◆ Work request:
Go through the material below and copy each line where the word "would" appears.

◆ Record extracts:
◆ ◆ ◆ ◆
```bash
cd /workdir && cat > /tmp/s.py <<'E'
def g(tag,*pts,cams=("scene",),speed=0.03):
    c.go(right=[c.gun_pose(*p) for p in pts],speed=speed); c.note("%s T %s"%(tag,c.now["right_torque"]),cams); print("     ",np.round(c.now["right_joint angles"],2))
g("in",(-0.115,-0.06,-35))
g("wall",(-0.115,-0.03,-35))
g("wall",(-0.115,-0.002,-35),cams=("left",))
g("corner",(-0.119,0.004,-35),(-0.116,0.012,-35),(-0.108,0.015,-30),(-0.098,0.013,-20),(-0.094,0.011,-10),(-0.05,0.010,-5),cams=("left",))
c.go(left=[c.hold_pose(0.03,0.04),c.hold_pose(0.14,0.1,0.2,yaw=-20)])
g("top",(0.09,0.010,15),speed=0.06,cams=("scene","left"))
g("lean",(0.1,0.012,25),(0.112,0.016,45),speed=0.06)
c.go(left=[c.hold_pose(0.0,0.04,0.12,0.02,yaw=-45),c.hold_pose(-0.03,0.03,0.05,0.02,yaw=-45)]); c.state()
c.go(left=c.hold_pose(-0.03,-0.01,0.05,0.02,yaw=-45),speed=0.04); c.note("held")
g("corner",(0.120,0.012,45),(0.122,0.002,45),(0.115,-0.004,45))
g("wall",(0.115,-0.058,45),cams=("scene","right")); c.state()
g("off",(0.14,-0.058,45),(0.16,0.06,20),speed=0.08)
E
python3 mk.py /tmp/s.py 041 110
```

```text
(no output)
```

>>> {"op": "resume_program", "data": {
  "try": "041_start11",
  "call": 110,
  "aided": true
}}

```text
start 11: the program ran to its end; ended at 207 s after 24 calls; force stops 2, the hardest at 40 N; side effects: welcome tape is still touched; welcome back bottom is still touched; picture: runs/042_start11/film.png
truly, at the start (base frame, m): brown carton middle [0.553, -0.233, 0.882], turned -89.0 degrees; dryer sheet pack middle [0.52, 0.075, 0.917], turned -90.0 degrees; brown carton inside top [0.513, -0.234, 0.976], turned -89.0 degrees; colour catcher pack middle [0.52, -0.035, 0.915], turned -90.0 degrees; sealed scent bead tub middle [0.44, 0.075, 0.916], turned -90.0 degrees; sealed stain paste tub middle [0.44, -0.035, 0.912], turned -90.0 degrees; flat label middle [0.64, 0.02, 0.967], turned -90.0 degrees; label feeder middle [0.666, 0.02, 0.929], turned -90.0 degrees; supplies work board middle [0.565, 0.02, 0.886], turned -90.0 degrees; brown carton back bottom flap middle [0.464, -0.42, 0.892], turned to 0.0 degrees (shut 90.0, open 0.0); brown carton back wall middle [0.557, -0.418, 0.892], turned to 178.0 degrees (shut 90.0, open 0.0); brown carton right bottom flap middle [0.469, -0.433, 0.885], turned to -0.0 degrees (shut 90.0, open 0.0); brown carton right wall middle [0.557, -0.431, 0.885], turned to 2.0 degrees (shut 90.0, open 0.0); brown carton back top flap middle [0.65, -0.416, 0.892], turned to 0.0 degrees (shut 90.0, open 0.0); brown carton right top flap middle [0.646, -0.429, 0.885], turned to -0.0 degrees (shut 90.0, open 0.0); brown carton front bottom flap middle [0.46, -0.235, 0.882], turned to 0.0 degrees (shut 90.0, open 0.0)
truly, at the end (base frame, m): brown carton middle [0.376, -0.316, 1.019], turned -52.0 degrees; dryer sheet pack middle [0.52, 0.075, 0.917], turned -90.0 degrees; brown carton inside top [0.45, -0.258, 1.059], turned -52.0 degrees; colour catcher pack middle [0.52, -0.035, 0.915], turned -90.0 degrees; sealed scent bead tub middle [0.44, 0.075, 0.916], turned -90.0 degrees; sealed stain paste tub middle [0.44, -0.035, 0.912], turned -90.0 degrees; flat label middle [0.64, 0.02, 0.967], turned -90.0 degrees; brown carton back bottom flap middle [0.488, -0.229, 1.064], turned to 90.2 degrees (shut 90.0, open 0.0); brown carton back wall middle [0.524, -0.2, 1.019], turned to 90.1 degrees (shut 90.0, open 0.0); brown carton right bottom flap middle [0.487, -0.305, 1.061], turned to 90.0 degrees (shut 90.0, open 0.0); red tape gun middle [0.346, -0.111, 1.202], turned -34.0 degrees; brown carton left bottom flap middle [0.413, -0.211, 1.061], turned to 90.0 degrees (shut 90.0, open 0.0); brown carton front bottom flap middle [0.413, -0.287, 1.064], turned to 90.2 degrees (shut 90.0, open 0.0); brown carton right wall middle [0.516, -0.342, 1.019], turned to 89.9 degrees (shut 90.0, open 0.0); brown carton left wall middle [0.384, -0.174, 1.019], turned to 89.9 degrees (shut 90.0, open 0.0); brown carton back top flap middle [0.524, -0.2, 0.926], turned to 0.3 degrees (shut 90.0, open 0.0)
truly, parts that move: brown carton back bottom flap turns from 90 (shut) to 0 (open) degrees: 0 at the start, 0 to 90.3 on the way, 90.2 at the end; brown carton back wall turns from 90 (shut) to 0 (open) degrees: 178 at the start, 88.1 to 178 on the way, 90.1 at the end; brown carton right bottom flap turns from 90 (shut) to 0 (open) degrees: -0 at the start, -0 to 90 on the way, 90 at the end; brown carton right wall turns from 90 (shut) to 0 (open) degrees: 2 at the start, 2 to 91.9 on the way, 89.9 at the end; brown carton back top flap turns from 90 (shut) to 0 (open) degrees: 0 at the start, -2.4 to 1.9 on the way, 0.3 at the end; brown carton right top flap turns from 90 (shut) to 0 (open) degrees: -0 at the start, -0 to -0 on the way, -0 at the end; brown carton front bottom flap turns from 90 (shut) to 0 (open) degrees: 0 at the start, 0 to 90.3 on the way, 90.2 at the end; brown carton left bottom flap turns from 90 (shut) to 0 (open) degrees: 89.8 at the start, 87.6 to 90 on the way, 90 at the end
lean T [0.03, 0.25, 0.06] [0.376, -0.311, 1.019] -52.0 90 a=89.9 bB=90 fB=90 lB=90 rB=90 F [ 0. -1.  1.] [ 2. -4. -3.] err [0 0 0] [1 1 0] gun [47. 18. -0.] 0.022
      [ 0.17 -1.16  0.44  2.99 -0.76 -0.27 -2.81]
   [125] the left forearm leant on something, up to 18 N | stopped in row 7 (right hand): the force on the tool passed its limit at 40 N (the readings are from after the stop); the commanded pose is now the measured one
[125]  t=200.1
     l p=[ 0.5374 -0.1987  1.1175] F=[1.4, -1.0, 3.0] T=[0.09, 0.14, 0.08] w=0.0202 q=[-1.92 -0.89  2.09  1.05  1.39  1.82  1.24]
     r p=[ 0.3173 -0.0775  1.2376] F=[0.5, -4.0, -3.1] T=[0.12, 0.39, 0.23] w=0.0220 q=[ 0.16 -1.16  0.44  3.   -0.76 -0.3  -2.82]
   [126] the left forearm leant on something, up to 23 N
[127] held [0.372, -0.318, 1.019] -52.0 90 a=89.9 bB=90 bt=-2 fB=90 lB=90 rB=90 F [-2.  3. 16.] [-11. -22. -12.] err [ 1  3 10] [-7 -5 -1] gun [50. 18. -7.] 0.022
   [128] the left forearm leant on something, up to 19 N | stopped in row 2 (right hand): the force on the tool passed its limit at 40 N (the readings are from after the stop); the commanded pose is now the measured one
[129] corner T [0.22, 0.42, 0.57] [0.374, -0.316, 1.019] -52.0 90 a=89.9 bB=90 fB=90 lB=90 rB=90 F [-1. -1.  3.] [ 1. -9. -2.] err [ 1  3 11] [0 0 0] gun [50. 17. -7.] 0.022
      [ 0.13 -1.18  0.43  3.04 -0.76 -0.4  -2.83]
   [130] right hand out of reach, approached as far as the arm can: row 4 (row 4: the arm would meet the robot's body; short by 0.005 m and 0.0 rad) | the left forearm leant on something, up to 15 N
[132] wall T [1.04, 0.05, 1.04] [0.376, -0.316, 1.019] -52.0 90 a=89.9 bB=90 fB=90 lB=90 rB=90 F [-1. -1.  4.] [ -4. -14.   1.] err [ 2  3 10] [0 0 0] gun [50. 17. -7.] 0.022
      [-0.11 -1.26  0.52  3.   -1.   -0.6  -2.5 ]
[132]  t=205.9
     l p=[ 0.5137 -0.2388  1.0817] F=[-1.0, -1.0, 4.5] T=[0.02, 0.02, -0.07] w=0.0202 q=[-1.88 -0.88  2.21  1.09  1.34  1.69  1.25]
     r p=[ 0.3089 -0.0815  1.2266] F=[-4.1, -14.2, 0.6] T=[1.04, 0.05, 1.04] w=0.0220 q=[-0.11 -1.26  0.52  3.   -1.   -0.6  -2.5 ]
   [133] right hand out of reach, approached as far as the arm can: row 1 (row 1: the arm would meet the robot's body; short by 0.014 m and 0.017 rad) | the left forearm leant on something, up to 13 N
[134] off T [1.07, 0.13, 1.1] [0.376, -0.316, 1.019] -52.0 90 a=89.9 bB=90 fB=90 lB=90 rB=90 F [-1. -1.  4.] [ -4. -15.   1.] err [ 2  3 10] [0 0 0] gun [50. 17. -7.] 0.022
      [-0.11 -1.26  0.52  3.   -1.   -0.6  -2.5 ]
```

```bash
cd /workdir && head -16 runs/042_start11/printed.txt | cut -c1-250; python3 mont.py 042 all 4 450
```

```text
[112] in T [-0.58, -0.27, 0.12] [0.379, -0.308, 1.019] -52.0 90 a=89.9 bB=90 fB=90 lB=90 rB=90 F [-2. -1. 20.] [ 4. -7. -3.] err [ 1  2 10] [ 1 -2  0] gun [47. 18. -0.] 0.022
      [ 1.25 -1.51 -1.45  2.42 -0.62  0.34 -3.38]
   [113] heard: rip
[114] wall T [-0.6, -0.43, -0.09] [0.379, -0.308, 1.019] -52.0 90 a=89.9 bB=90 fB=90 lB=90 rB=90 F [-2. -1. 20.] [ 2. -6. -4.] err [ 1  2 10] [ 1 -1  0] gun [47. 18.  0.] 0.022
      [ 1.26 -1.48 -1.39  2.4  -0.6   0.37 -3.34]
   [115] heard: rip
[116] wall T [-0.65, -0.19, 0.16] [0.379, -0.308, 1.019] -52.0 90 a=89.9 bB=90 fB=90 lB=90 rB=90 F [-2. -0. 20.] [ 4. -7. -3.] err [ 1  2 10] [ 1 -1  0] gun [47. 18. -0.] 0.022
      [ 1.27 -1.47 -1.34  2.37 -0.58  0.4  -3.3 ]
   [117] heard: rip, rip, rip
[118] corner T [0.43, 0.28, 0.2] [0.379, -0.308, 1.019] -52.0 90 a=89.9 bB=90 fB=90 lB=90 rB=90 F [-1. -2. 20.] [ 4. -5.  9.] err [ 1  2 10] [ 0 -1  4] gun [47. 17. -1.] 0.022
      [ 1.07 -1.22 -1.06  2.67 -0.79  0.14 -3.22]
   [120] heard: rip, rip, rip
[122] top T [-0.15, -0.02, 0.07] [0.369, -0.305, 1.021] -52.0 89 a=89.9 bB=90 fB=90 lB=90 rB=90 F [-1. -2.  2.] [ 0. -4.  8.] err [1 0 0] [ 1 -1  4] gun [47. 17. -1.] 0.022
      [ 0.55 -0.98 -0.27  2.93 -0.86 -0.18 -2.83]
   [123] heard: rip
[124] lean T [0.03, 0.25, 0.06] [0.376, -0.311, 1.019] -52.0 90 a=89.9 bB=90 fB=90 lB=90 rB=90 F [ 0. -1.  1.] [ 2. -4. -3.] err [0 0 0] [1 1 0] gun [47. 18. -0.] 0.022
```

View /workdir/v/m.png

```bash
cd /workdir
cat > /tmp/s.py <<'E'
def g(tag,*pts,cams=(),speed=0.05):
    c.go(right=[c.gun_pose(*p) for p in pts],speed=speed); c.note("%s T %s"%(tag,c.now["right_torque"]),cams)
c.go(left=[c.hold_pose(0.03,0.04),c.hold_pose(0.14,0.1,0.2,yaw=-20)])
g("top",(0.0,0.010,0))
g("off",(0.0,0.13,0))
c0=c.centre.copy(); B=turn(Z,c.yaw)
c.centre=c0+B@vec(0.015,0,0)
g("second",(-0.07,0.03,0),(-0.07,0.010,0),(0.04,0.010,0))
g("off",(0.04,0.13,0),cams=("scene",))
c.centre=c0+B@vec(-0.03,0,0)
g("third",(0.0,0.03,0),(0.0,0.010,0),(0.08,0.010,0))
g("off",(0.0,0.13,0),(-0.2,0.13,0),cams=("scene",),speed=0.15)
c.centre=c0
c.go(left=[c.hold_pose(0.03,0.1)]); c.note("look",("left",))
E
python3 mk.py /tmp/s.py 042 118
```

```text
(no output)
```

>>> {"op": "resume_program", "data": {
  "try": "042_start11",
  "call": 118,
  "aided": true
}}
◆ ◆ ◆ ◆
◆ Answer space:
   [130] right hand out of reach, approached as far as the arm can: row 4 (row 4: the arm would meet the robot's body; short by 0.005 m and 0.0 rad) | the left forearm leant on something, up to 15 N
   [133] right hand out of reach, approached as far as the arm can: row 1 (row 1: the arm would meet the robot's body; short by 0.014 m and 0.017 rad) | the left forearm leant on something, up to 13 N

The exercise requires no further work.